Die Forschenden waren überrascht, sagt Klimawissenschaftler Reto Knutti von der ETH Zürich: «Die Schweiz ist ein Hotspot des Klimawandels, wir haben heute bereits eine Erwärmung von 2.9 Grad, das ist doppelt so viel wie weltweit – mehr als man noch vor wenigen Jahren erwartet hat.»
Es gibt verschiedene Gründe, warum sich die Schweiz und andere Ländern Mitteleuropas stärker erwärmen: Landflächen erhitzen sich generell schneller als die Ozeane, aber auch das Verschwinden von Schnee und Gletschereis trägt dazu bei, dass weniger Sonnenstrahlen ins All reflektiert werden. Im Sommer verstärkt die Austrocknung des Bodens die Hitzewellen. Zudem ist die Luftqualität besser geworden: Es schweben also weniger Partikel in der Luft und damit wird nochmals weniger Sonnenlicht zurückgeworfen.
Plus 3 Grad heisst für die Schweiz plus 4.9 Grad
Die Schweiz erwärmt sich also schneller und das gehe auch so weiter, sagt Knutti, der im Auftrag des Bundesrates zusammen mit 50 weiteren Forschenden von der ETH und vom Bundesamt für Meteorologie die Klimaszenarien überarbeitet hat: «Mit den derzeitigen Gesetzen steuern wir weltweit gesehen auf 3 Grad Erwärmung hin, für die Schweiz würde das Plus 4.9 Grad bedeuten.»
Was das für Auswirkungen hat, zeigen etwa die Modellierungen der Nullgradgrenze im Winter: Um 1900 lag sie noch auf der Höhe von Zürich. «In einer 3-Grad-Welt hingegen liegt die Nullgradgrenze im Winter dann auf der Höhe von Andermatt», sagt Regula Mülchi von MeteoSchweiz. Das wäre ein Anstieg von 1 Kilometer. Für die Gletscher, die Natur und die Schweizer Skigebiete hätte das enorme Auswirkungen.

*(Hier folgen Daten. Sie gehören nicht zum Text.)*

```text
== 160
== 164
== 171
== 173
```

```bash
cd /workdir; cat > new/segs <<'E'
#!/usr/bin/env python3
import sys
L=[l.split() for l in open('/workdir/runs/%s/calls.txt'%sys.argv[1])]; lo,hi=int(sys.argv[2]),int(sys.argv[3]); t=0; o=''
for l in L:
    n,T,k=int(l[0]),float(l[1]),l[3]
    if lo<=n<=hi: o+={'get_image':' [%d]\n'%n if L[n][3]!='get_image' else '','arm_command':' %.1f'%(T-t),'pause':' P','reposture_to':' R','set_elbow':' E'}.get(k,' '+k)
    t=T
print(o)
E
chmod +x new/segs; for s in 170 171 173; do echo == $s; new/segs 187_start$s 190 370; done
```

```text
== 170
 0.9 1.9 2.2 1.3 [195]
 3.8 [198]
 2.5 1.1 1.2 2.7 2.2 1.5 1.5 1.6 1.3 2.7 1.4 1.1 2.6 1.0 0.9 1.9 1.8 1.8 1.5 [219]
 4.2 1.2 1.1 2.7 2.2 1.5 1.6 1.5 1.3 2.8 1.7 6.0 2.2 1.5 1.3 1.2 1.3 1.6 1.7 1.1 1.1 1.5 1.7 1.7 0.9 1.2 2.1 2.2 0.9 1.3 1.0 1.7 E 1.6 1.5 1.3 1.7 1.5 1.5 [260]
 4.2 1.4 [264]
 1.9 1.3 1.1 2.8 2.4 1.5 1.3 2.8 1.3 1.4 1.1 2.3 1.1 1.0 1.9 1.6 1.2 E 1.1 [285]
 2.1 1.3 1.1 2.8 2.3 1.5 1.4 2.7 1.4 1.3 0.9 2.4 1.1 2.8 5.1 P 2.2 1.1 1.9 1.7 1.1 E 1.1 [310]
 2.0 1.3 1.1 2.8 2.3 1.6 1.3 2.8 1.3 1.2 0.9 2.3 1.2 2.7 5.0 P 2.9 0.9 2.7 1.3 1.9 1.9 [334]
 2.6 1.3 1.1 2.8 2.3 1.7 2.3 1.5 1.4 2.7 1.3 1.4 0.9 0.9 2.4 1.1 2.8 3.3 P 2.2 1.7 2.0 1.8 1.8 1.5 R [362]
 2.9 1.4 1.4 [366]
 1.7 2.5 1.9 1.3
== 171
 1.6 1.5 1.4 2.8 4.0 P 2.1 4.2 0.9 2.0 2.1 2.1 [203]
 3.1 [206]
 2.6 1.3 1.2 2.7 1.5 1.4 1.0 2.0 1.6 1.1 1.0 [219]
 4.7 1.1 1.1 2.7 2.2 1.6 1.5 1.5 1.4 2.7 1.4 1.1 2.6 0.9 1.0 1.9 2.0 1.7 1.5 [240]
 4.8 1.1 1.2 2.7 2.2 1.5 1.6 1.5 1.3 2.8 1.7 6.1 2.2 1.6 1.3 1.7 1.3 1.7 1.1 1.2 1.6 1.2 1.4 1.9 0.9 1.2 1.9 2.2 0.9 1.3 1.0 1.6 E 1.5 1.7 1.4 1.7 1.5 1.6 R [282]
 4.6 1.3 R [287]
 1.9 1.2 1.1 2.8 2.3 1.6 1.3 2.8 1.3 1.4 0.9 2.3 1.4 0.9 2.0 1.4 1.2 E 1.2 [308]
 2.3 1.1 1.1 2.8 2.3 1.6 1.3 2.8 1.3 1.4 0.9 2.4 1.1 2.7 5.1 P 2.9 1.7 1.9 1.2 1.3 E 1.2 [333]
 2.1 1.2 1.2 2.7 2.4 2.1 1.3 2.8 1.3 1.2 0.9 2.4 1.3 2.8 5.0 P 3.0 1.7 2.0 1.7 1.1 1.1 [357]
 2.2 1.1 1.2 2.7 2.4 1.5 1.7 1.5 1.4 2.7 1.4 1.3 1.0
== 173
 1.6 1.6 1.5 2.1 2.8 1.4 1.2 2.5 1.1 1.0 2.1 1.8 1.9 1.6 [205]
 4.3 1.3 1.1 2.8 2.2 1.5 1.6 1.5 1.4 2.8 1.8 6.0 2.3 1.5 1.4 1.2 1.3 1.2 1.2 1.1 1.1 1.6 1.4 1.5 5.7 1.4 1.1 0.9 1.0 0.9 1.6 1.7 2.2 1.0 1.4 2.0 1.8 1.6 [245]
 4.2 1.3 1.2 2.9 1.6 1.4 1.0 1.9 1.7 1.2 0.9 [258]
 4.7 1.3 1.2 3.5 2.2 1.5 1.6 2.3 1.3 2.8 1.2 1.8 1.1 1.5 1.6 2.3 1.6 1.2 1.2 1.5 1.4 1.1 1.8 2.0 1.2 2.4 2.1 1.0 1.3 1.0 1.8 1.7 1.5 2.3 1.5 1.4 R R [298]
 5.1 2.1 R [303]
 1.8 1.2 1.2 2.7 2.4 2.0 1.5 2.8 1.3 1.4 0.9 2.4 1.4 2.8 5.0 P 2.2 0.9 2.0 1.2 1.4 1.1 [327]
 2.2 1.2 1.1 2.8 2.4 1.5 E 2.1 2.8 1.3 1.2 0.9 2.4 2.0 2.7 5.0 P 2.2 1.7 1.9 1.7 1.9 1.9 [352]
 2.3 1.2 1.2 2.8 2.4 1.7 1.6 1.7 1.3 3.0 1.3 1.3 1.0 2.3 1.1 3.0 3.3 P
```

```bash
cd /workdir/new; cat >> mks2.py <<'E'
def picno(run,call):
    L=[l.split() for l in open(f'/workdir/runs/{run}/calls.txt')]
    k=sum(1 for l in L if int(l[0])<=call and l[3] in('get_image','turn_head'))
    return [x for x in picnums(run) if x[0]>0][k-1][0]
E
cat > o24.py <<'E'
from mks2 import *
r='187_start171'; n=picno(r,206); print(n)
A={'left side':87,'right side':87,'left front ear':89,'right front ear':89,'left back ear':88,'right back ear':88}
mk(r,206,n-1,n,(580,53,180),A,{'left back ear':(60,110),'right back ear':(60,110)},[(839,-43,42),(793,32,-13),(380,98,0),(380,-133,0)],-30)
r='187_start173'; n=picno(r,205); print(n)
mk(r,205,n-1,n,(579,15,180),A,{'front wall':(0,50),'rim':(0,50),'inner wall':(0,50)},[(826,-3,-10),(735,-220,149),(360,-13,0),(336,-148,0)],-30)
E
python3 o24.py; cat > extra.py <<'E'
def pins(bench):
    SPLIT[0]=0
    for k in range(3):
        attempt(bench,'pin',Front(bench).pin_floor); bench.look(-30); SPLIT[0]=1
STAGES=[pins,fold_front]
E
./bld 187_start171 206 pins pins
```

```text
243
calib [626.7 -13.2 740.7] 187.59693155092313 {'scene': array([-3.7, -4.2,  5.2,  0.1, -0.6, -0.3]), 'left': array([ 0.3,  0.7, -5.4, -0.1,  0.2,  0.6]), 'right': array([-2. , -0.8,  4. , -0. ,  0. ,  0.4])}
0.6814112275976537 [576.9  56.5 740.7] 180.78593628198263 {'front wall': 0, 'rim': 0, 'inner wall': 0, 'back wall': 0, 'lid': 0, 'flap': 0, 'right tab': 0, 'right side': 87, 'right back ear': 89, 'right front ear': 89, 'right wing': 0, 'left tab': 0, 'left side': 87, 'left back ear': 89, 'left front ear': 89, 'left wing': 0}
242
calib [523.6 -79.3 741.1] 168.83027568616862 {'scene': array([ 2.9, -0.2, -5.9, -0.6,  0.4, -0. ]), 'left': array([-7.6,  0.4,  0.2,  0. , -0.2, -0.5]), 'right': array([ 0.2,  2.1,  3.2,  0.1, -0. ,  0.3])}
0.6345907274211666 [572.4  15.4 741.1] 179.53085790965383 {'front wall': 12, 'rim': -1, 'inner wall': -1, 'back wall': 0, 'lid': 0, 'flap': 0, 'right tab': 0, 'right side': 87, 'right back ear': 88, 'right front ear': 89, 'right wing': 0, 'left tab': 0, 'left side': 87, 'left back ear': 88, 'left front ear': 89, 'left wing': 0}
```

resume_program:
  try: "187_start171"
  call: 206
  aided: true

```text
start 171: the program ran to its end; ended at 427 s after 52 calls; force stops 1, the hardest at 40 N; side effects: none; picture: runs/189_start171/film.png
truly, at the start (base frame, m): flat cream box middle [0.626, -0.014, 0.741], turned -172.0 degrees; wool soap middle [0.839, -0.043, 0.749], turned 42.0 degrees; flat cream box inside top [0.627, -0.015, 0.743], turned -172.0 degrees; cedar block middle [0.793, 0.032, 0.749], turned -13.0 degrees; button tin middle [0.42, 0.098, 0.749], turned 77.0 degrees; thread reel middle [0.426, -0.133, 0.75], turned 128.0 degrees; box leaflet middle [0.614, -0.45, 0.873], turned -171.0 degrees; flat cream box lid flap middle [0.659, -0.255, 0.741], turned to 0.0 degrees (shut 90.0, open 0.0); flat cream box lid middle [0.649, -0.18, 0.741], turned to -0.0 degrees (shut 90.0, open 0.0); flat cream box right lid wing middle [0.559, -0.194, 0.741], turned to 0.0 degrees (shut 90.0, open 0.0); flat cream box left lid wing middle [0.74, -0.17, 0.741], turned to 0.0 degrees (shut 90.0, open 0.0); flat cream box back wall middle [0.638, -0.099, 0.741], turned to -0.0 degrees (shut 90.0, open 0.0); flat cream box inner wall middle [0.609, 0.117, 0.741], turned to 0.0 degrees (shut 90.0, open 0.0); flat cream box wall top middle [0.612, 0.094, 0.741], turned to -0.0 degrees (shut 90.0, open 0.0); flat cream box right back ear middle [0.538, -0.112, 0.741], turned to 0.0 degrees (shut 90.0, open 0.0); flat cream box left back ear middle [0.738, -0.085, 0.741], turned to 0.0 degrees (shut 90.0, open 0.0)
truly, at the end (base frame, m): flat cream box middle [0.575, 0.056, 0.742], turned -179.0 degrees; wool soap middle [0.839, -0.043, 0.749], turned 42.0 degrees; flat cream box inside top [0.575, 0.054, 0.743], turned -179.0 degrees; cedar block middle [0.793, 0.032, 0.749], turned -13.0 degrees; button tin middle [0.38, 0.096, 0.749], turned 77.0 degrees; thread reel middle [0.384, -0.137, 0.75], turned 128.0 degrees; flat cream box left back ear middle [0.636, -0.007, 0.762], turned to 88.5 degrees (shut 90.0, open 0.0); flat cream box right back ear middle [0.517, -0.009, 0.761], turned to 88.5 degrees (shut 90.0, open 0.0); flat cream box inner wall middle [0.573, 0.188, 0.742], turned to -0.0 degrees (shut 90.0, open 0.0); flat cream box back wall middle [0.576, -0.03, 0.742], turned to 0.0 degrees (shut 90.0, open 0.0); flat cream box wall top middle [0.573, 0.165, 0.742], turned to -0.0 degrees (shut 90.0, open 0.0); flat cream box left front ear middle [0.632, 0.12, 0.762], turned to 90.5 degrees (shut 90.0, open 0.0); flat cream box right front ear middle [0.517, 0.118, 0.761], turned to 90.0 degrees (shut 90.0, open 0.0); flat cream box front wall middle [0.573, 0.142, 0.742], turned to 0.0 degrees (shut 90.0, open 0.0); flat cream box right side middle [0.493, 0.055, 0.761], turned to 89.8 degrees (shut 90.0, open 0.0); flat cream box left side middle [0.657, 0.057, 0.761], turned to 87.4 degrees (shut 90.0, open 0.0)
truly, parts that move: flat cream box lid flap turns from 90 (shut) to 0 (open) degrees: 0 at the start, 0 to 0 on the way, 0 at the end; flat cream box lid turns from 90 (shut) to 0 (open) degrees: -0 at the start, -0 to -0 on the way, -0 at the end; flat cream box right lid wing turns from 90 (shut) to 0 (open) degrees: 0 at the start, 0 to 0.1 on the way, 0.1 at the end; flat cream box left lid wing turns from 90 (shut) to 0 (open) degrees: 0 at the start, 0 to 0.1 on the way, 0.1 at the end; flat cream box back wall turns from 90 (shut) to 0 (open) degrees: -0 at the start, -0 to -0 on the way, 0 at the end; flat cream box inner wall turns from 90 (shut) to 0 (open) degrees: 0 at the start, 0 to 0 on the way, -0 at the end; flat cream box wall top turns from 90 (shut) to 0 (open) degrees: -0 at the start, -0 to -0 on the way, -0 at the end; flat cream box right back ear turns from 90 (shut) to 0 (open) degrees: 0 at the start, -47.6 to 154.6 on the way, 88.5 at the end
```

Eindrücklich sind die Veränderungen auch im Mittelland, insbesondere in den Städten. So zeigen die detaillierten Modellierungen der Forschenden, dass sich die Zahl der Tropennächte zum Beispiel in der Zürcher Innenstadt von bisher etwa 8 pro Jahr verfünffachen würde in einer 3-Grad-Welt.
«Selbst in den grünen Aussenbezirken der Stadt», sagt Forscherin Mülchi, «selbst da läge die Zahl der Nächte, in denen das Thermometer nicht unter 20 Grad fällt, bei durchschnittlich 18 pro Jahr».
«Jedes Zehntelgrad zählt»
Kurz gesagt zeigt der neue Bericht: Alles, was wir in den letzten Jahren erlebt haben – Starkniederschläge, Sommertrockenheit, extreme Hitze und deutlich weniger Schnee – all das wird noch einmal ganz andere Ausmasse annehmen in der Schweiz, wenn es die Menschheit nicht schafft, die Klimaerwärmung deutlich und schnell zu bremsen.
Das mit dem Pariser Klimaabkommen vereinbarte Ziel von maximal 1.5-Grad Erwärmung ist unterdessen kaum mehr einzuhalten. Das sagen die meisten Forschenden heute. «Trotzdem dürfen wir nicht lockerlassen», sagt ETH-Klimawissenschaftler Reto Knutti, «jedes Zehntelgrad Anstieg, das wir vermeiden können, ist wertvoll.»